Except as set forth in the Registration Statement and in the Prospectus, to the Company’s knowledge (following due inquiry), it
is in compliance with all applicable listing requirements of the Exchange. The Company has no reason to believe that it will not in the
foreseeable future continue to be in compliance with all such listing and maintenance requirements.
(b)
No Misstatement or Omission. The Registration Statement, when it became or becomes effective, and the Prospectus, and any amendment
or supplement thereto, on the date of such Prospectus or amendment or supplement, conformed and will conform in all material respects
with the requirements of the Securities Act. At each Settlement Date, the Registration Statement and the Prospectus, as of such date,
will conform in all material respects with the requirements of the Securities Act. The Registration Statement, when it became or becomes
effective, did not, or will not, at each Applicable Time contain an untrue statement of a material fact or omit to state a material fact
required to be stated therein or necessary to make the statements therein not misleading. The Prospectus and any amendment or supplement
thereto, on the date thereof and at each Applicable Time (defined below), did not and will not include an untrue statement of a material
fact or omit to state a material fact necessary to make the statements therein, in light of the circumstances under which they were made,
not misleading. The documents incorporated by reference in the Prospectus or any Prospectus Supplement did not, and any further documents
filed and incorporated by reference therein will not, when filed with the Commission, contain an untrue statement of a material fact
or omit to state a material fact required to be stated in such document or necessary to make the statements in such document, in light
of the circumstances under which they were made, not misleading. The foregoing shall not apply to statements in, or omissions from, any
such document made in reliance upon, and in conformity with, information furnished to the Company by Agent specifically for use in the
preparation thereof.
(c)
Conformity with Securities Act and Exchange Act. The Registration Statement, the Prospectus, any Issuer Free Writing Prospectus
or any amendment or supplement thereto, and the documents incorporated by reference in the Registration Statement, the Prospectus or
any amendment or supplement thereto, when such documents were or are filed with the Commission under the Securities Act or the Exchange
Act or became or become effective under the Securities Act, as the case may be, conformed or will conform in all material respects with
the requirements of the Securities Act and the Exchange Act, as applicable.
(d)
Financial Information. The financial statements (including the related notes thereto) of the Company and its consolidated subsidiaries
included or incorporated by reference in the Registration Statement and the Prospectus comply in all material respects with the applicable
requirements of the Securities Act and the Exchange Act, as applicable, and present fairly in all material respects the financial position
of the Company and its consolidated subsidiaries as of the dates indicated and the results of their operations and the changes in their
cash flows for the periods specified (subject, in the case of unaudited interim financial statements, to normal year-end audit adjustments);
such financial statements have been prepared in conformity with generally accepted accounting principles in the United States (“GAAP”)

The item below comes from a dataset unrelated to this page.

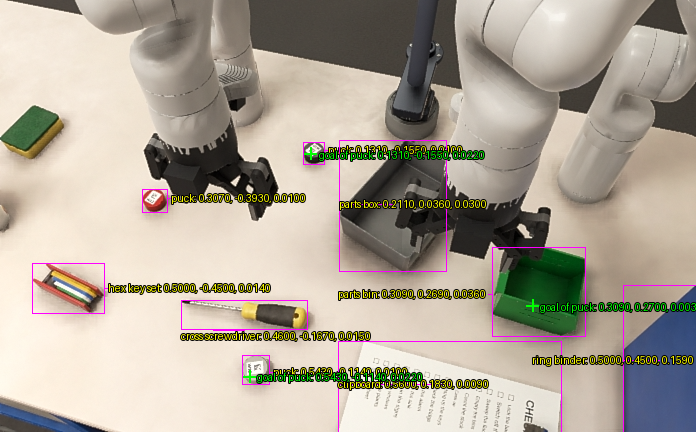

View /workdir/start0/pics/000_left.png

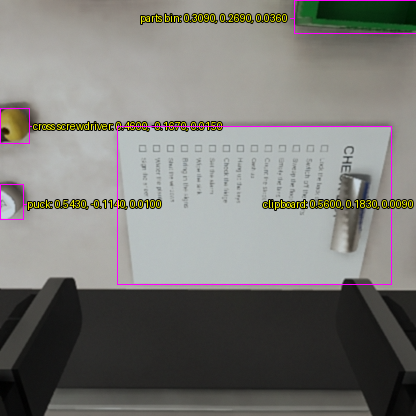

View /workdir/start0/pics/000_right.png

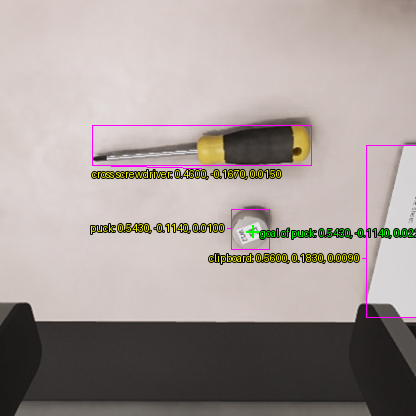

applied on a consistent basis throughout the periods covered thereby, except for (i) such adjustments to accounting standards and practices
as are noted therein, (ii) in the case of unaudited interim financial statements, to the extent such financial statements may not include
footnotes required by GAAP or may be condensed or summary statements, and (iii) such adjustments which will not be material, either individually
or in the aggregate); and the other financial information included or incorporated by reference in the Registration Statement and the
Prospectus has been derived from the accounting records of the Company and its consolidated subsidiaries and presents fairly in all material
respects the information shown thereby; all disclosures included or incorporated by reference in the Registration Statement and the Prospectus
regarding “non-GAAP financial measures” (as such term is defined by the rules and regulations of the Commission) comply in
all material respects with Regulation G of the Exchange Act and Item 10 of Regulation S-K of the Securities Act, to the extent applicable;
and the pro forma financial information and the related notes thereto included or incorporated by reference in the Registration Statement
and the Prospectus have been prepared in accordance with the applicable requirements of the Securities Act and the Exchange Act, as applicable,
and the assumptions underlying such pro forma financial information are reasonable and are set forth in the Registration Statement and
the Prospectus.
(e)
Conformity with EDGAR Filing. The Prospectus delivered to the Agent for use in connection with the sale of the Placement Shares
pursuant to this Agreement will be identical to the versions of the Prospectus created to be transmitted to the Commission for filing
via EDGAR, except to the extent permitted by Regulation S-T.
(f)
Organization. The Company and each of its subsidiaries have been duly organized and are validly existing and in good standing
under the laws of their respective jurisdictions of organization (to the extent such concept is applicable in such jurisdiction), are
duly qualified to do business and are in good standing in each jurisdiction (to the extent such concept is applicable in such jurisdiction)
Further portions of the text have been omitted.